Первое, что услышала я в любовных ариях Мысливечка («Беллерофонте», «Иперместра», «Адриан в Сирии», «Триумф Клелии», «Медонт» и несколько других, которые удалось списать), — это большая сдержанность чувства, переданного без намека на слащавость и с какой-то странной отрешенностью, словно красота избежала малейшего соблазна чувственности. Под обилием элементов украшательства, без которых тогда не согласились бы петь арию ни один виртуоз и ни одна виртуозка; под трелями и руладами, сознательно убиравшимися мной при исполнении, подобно тому как смывают грязь и подрисовки со старинной картины, обнажалась для слуха очень простая, полноводная, широкая, скорее подобающая оратории, нежели опере, мелодия, способная сжать и поднять сердце, вызвать слезы, но ни на мгновение не пробудить чувственного волнения. Объясняя особое очарование музыки Мысливечка, но, правда, говоря только о его ораториях, Шеринг упоминает про мужественность и крепкую ритмику я добавляет свою интересную, уже много раз цитировавшуюся мною фразу: «И вообще его чешская кровь — недаром в Италии звали его коротко «Богемец» — диктовала ему на бумагу многие своеобразные, не итальянские черты».

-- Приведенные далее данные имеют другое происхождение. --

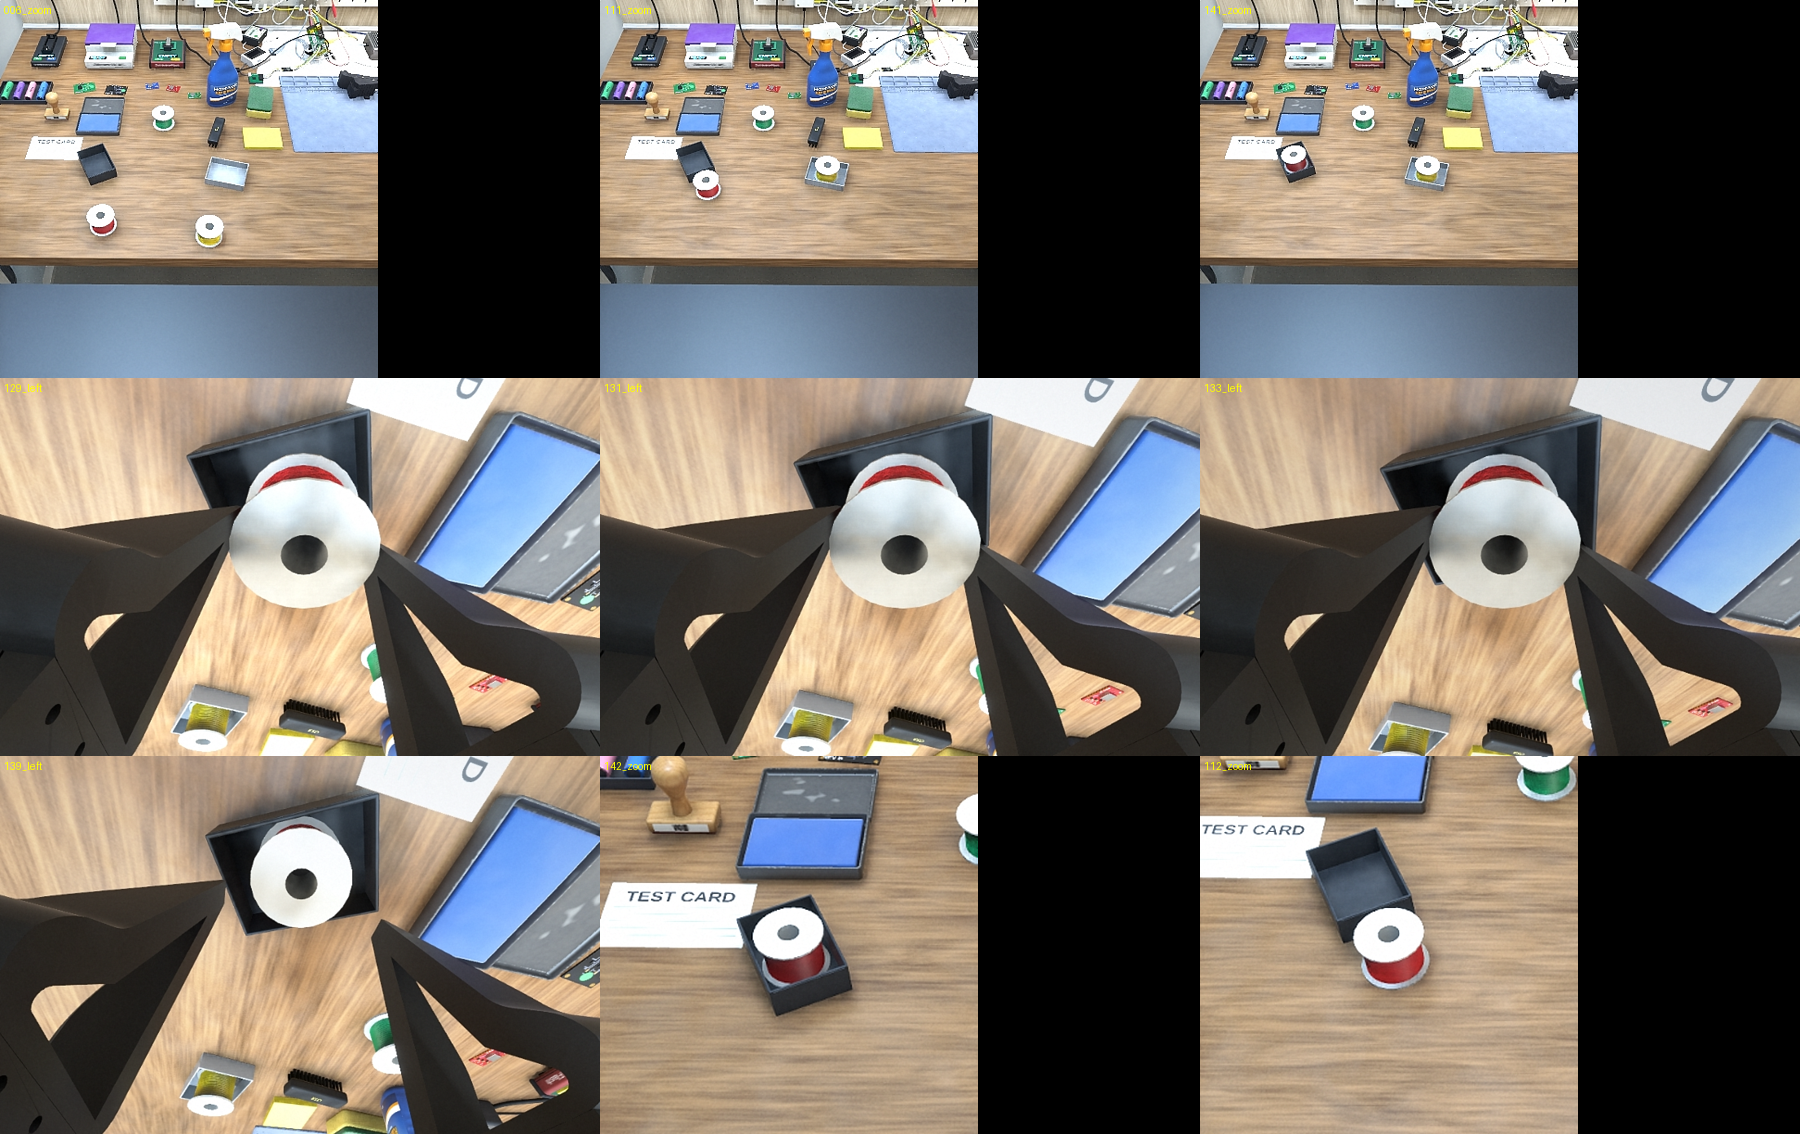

Какая глубоко человечная музыка — вот что всегда чувствуешь про себя, слушая его арии; музыка, целомудренная в любви, скрытная в любви, не очень счастливая, но прячущая и страдание и счастье, едва выдавая их слушателю, чтоб не надоесть, не напугать, не показаться навязчивым. И та же музыка, полная большого чувства, уже совсем не таящаяся, широчайшим откровением изливается на вас, как раскрытая душа композитора, когда Мысливечек переходит от оперных арий к своим большим ораториям. Слушая эти свидетельства сердца, какими они вылились в музыке (а настоящее творчество никогда не может быть ложью), трудно представить себе Мысливечка легкомысленным, переходящим от одной мимолетной интриги к другой, потерявшим «респектабельность», распутным. Никак не вяжется это с его музыкой. И невольно понимаешь, почему восклицали о ней неаполитанцы «Andò a stelle», — уносила к звездам…

4

Я сказала выше «ни строчки в письме»… Но и писем, оставшихся нам от Мысливечка, очень мало, а если б их было больше, вряд ли сумел бы биограф извлечь из них много. Мысливечек не был «пишущим» человеком, хотя восемнадцатый век может быть назван веком эпистолярного искусства. Люди в XVIII веке превосходно писали письма, как пишут стихи и рассказы. Переписка была одним из самых излюбленных средств общения, на нее не жалели времени, ей отдавались философы и знатные дамы, государственные мужи и путешественники и даже лакеи больших господ. Если изъять все сборники писем, падающих на XVIII век, мы знали бы об этом веке куда меньше, и деятели его потеряли бы для нас всю свою живую красочность, весь свой житейский облик.

Уже читатель прочел со мной письма Фавара, на него повеяло рассуждающим многоречием Глюка, он окунулся в эмоциональную стихию прелестных, полных чувства, но и перца с солью писем молодого Моцарта — и еще немало писем привлеку я на эти страницы. Но Мысливечек не любил и не умел в этот эпистолярный век писать письма, а когда их вынужден был все же писать, то прибегал почти к одной и той же форме, с одним и тем же обращением и окончанием, и только по делу. Итальянский язык к тому же не был его родным языком. Даже короткие деловые записки он писал сперва начерно, и главным его корреспондентом (а точнее, до новых открытий, почти единственным) был падре Мартини, и адрес, по которому неизменно направлялись его письма, был Болонья.

В словарях упоминается об имеющихся четырех письмах Мысливечка в болонском архиве падре Мартини, а некоторые биографы ошибочно пишут даже только об одном письме. Еще нигде не было сказано о двух письмах, хранящихся в венском архиве, и о записках, включенных в театральный архив в Неаполе, обследованный профессором Прота Джурлео. Если собрать все это — шесть имеющихся налицо писем к падре Мартини, записки, включенные в переписку Моцартов и в театральный архив Неаполя, получится совсем небольшая горсточка, написанная его энергичным, с нажимом, почерком. Особенности этого почерка — плавно и размашисто взлетающие верхушки больших Р и маленьких д (справа налево) и задорно приподнятые хвосты а и е в конце, слов (слева направо) — очень характерны, очень выразительны, напоминают бурные окончания его музыкальных код и энергичные ритмические взлеты начальных, тактов его allegro. Чудесный почерк, с, юмором, с твердостью, без малейшего намека на слабость, нерешительность, неопределенность.